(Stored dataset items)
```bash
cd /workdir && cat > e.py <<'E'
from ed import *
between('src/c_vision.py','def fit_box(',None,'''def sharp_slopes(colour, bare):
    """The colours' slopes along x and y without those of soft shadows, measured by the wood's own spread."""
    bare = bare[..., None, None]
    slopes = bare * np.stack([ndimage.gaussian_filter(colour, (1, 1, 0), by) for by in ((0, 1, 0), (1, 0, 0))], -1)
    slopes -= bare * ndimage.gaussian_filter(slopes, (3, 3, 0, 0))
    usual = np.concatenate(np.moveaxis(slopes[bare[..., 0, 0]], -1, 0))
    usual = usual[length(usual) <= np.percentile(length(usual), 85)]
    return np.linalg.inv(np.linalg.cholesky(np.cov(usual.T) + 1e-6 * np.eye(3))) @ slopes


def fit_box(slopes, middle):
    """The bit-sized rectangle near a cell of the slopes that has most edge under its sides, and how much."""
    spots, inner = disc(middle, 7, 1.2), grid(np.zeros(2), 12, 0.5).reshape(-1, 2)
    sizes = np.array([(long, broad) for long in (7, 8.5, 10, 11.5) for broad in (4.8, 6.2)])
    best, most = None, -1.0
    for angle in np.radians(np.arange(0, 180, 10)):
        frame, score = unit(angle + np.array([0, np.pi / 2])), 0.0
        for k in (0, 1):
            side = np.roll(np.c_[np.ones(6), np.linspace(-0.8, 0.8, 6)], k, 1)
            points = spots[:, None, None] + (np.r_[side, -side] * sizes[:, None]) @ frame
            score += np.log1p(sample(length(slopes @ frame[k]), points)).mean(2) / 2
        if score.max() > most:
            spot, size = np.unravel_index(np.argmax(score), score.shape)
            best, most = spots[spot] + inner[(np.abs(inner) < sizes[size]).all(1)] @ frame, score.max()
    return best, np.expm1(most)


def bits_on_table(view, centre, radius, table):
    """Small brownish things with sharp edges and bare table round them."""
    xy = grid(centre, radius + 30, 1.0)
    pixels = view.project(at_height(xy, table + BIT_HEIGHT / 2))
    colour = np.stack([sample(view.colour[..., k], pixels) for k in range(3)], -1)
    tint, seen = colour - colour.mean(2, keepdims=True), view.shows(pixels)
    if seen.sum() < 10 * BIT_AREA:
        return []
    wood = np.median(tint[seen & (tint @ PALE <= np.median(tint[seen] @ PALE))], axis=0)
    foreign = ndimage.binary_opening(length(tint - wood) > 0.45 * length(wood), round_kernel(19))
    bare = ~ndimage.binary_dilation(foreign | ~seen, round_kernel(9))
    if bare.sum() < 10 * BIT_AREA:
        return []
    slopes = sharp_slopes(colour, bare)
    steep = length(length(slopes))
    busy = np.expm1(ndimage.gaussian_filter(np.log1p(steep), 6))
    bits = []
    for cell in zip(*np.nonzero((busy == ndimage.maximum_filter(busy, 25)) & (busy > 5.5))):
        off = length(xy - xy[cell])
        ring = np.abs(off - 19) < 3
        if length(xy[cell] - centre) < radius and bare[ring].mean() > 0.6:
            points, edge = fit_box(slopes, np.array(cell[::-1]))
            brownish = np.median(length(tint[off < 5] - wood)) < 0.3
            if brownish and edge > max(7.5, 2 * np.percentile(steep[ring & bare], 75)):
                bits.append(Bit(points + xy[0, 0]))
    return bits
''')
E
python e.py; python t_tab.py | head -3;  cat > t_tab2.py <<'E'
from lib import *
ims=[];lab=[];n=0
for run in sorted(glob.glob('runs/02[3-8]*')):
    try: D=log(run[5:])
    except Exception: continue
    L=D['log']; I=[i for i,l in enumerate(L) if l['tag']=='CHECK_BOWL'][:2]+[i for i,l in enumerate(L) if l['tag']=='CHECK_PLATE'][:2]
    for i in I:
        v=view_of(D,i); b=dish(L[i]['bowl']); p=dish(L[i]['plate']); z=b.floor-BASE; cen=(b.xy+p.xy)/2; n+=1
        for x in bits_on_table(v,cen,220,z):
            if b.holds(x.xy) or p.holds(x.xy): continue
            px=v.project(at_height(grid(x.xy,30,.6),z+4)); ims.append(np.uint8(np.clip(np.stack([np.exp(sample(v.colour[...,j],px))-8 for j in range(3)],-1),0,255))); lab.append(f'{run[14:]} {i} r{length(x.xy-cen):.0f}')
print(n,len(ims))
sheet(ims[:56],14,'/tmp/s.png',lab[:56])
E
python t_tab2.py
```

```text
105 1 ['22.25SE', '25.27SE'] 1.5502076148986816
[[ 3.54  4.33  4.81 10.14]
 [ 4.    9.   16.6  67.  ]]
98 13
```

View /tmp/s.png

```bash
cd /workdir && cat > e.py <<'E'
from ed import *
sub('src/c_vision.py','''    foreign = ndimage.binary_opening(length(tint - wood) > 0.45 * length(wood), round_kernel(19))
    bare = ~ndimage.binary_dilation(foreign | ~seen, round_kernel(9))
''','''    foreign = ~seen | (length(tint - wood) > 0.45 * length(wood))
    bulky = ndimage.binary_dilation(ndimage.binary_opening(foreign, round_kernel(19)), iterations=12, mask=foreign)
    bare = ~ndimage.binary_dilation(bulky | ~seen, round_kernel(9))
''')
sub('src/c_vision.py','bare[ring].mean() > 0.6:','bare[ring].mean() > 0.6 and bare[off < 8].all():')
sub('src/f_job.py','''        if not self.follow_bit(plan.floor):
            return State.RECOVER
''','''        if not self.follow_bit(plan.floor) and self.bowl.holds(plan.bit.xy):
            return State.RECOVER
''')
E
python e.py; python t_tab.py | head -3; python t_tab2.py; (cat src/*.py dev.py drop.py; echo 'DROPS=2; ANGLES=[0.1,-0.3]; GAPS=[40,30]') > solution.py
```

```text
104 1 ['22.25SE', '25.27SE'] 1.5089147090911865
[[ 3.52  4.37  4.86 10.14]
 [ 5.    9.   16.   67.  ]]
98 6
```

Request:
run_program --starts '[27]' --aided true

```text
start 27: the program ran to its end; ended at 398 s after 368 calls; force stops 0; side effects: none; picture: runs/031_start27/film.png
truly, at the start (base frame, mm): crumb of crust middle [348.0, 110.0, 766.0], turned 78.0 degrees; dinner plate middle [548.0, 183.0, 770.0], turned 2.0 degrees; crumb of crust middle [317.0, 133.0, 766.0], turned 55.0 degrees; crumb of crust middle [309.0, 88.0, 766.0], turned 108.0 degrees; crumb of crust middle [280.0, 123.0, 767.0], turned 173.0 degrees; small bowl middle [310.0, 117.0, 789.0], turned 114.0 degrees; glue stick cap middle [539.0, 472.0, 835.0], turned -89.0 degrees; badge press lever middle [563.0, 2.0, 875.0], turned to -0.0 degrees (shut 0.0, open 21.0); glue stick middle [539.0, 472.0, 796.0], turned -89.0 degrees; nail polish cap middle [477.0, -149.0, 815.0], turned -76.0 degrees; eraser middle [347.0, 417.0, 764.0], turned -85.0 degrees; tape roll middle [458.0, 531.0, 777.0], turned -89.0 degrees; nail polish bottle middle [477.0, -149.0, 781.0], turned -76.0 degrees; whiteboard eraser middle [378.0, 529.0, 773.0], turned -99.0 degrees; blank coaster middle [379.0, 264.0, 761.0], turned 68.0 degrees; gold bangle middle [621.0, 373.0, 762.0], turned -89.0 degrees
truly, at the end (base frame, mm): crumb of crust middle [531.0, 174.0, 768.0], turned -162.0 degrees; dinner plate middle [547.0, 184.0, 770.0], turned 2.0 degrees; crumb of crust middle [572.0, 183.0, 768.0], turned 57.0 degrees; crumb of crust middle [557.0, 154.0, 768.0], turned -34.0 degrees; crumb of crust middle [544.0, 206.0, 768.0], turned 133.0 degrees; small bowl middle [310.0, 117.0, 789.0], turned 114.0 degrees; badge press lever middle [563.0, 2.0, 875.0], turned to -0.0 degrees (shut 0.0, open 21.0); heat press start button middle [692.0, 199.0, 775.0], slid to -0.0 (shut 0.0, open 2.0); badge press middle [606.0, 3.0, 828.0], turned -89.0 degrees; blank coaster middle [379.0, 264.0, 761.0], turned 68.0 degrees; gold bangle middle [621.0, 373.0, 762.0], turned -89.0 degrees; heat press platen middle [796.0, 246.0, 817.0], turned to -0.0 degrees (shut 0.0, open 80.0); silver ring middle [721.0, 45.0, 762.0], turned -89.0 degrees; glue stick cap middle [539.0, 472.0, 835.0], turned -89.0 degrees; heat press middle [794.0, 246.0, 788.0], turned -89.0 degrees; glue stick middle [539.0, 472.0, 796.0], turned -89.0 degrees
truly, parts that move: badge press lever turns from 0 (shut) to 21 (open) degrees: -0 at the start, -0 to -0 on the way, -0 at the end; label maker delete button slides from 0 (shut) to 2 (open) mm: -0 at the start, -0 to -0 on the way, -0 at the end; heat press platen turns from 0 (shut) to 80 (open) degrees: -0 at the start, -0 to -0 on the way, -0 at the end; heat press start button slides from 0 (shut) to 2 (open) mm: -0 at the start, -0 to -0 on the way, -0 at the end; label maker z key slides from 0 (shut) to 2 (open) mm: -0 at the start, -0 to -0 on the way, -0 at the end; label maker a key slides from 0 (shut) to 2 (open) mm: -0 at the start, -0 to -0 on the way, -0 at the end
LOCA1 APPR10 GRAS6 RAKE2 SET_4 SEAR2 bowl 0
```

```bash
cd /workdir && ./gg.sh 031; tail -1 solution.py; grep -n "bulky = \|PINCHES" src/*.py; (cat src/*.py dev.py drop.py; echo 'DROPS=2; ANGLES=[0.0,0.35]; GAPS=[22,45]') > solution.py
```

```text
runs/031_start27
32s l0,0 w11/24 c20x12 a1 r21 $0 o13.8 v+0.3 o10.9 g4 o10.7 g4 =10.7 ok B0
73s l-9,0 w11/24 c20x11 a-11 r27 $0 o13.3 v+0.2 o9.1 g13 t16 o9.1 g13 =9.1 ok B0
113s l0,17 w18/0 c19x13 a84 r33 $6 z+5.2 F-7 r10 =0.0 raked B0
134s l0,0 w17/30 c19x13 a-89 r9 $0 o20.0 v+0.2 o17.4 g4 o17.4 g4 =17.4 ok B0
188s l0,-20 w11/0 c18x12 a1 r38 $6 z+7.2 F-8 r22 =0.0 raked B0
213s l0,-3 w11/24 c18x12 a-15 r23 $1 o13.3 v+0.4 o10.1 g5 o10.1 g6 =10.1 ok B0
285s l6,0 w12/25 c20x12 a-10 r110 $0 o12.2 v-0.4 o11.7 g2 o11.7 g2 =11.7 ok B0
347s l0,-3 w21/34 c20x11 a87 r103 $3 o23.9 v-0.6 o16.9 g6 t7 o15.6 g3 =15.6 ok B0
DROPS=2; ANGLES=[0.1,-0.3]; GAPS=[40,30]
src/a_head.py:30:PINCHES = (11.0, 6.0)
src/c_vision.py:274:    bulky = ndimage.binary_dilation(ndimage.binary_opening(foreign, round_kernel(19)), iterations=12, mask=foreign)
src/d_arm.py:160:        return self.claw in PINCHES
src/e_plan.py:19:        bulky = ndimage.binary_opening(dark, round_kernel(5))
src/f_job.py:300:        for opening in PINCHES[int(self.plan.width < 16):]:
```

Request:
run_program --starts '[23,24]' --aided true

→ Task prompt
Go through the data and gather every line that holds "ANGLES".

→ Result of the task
python e.py; python t_tab.py | head -3; python t_tab2.py; (cat src/*.py dev.py drop.py; echo 'DROPS=2; ANGLES=[0.1,-0.3]; GAPS=[40,30]') > solution.py
cd /workdir && ./gg.sh 031; tail -1 solution.py; grep -n "bulky = \|PINCHES" src/*.py; (cat src/*.py dev.py drop.py; echo 'DROPS=2; ANGLES=[0.0,0.35]; GAPS=[22,45]') > solution.py
DROPS=2; ANGLES=[0.1,-0.3]; GAPS=[40,30]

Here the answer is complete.